In any case, Simpson had sufficient notice based on the plain language of the regulation and its own commitments in the permit application. Simpson’s HCP included promises that would clearly appeal to FWS regulators. By promising not only to mitigate harm to the spotted owl, but other species of concern as well, Simpson made its application more attractive. And Simpson received a substantial benefit in exchange for these promises-the right to take northern spotted owls without running afoul of the ESA. Simpson accepted its permit subject to certain background conditions, one of which imposes an ongoing duty on FWS to insure that its actions do not jeopardize threatened species. We cannot ignore those provisions without in some way violating the bargain. To hold otherwise would rewrite the permit and give a windfall to Simpson in the form of extra assurances that were not bargained for in the original agreement.

. 50 C.F.R. § 13.23 was amended in August 2000 to limit FWS's discretion over certain permits. The new regulation reads: “The Service reserves the right to amend any permit for just cause at any time during its term, upon written finding of necessity, provided that any such amendment of a permit issued under § 17.22(b) through (d) or § 17.32(b) through (d) of this subchapter shall be consistent with the requirements of § 17.22(b)(5), (c)(5) and (d)(5) or § 17.32(b)(5), (c)(5) and (d)(5) of this subchapter, respectively.” Simpson’s permit was issued under § 17.32(b).
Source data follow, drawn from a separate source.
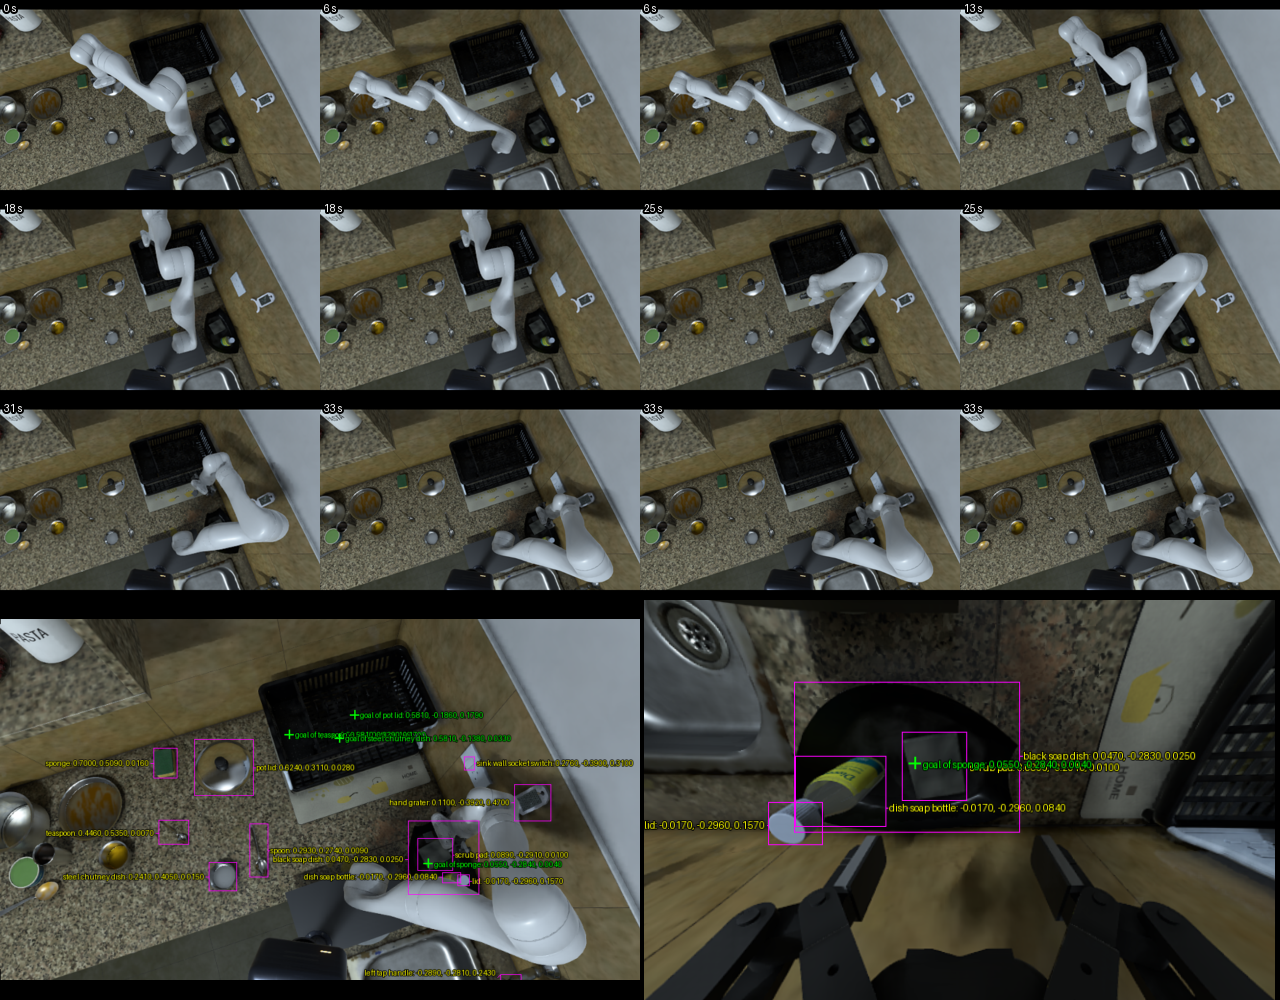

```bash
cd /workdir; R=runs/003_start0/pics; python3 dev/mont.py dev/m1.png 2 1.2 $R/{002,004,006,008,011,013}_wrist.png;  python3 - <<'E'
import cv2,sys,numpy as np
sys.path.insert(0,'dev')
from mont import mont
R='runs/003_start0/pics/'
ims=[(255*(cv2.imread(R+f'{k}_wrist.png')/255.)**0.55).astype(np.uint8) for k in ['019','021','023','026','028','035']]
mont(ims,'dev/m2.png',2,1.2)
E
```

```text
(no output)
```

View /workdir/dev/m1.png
Consequently, the permit would be protected from amendment under the assurances provided in § 17.32(b)(5), however, that section expressly excludes permits issued before March 25, 1998. Because Simpson's permit was issued in 1992, when no such assurances were provided under FWS's governing regulations, compare 50 Fed.Reg. 39681 (Sept. 30, 1985), with 63 Fed.Reg. 8859 (Feb. 23, 1998) (amending regulations to include Habitat Conservation Plan Assurances (“No Surprises”) Rule), FWS is not restricted by the current version of the regulations from amending Simpson's permit for just cause upon a written finding of necessity.

. The Implementation Agreement states: “nothing herein contained is intended to limit the authority or responsibility of the United States government to ... otherwise fulfill its responsibilities under the ESA.”

. We also deferred, in Sierra Club, to the Solicitor’s interpretation that BLM did not have a duty to consult. 65 F.3d at 1506, 1509. Here there is no such agency interpretation entitled to deference.